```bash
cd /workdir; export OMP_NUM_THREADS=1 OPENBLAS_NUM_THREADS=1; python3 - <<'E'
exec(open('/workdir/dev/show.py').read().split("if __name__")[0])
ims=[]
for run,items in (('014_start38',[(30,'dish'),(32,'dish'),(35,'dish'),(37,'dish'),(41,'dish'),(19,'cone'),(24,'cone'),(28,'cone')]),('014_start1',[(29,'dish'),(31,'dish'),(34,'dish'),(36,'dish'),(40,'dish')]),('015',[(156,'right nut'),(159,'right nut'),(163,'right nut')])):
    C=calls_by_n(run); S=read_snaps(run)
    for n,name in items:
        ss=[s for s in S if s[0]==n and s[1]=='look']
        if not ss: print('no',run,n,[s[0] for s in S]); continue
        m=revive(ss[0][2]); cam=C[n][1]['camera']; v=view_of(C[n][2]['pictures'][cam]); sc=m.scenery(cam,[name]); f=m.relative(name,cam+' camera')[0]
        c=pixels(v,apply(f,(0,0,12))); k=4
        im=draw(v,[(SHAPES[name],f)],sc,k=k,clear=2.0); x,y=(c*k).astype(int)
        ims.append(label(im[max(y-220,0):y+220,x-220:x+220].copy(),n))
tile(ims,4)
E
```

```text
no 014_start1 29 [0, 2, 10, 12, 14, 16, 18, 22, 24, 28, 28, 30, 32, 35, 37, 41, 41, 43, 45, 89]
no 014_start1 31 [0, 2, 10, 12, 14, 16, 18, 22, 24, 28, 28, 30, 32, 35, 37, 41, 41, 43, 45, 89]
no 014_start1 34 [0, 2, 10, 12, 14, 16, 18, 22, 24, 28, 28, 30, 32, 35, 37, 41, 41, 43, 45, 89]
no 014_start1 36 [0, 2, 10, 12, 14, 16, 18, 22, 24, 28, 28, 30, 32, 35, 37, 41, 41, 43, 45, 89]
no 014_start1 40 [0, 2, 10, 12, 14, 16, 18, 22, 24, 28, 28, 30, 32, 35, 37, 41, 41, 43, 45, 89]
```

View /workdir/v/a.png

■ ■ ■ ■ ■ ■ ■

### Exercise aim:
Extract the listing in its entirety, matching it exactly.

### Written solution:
```bash
cd /workdir; export OMP_NUM_THREADS=1 OPENBLAS_NUM_THREADS=1; python3 - <<'E'
exec(open('/workdir/dev/show.py').read().split("if __name__")[0])
ims=[]
for run,items in (('014_start38',[(30,'dish'),(32,'dish'),(35,'dish'),(37,'dish'),(41,'dish'),(19,'cone'),(24,'cone'),(28,'cone')]),('014_start1',[(29,'dish'),(31,'dish'),(34,'dish'),(36,'dish'),(40,'dish')]),('015',[(156,'right nut'),(159,'right nut'),(163,'right nut')])):
    C=calls_by_n(run); S=read_snaps(run)
    for n,name in items:
        ss=[s for s in S if s[0]==n and s[1]=='look']
        if not ss: print('no',run,n,[s[0] for s in S]); continue
        m=revive(ss[0][2]); cam=C[n][1]['camera']; v=view_of(C[n][2]['pictures'][cam]); sc=m.scenery(cam,[name]); f=m.relative(name,cam+' camera')[0]
        c=pixels(v,apply(f,(0,0,12))); k=4
        im=draw(v,[(SHAPES[name],f)],sc,k=k,clear=2.0); x,y=(c*k).astype(int)
        ims.append(label(im[max(y-220,0):y+220,x-220:x+220].copy(),n))
tile(ims,4)
E
```

```text
no 014_start1 29 [0, 2, 10, 12, 14, 16, 18, 22, 24, 28, 28, 30, 32, 35, 37, 41, 41, 43, 45, 89]
no 014_start1 31 [0, 2, 10, 12, 14, 16, 18, 22, 24, 28, 28, 30, 32, 35, 37, 41, 41, 43, 45, 89]
no 014_start1 34 [0, 2, 10, 12, 14, 16, 18, 22, 24, 28, 28, 30, 32, 35, 37, 41, 41, 43, 45, 89]
no 014_start1 36 [0, 2, 10, 12, 14, 16, 18, 22, 24, 28, 28, 30, 32, 35, 37, 41, 41, 43, 45, 89]
no 014_start1 40 [0, 2, 10, 12, 14, 16, 18, 22, 24, 28, 28, 30, 32, 35, 37, 41, 41, 43, 45, 89]
```

View /workdir/v/a.png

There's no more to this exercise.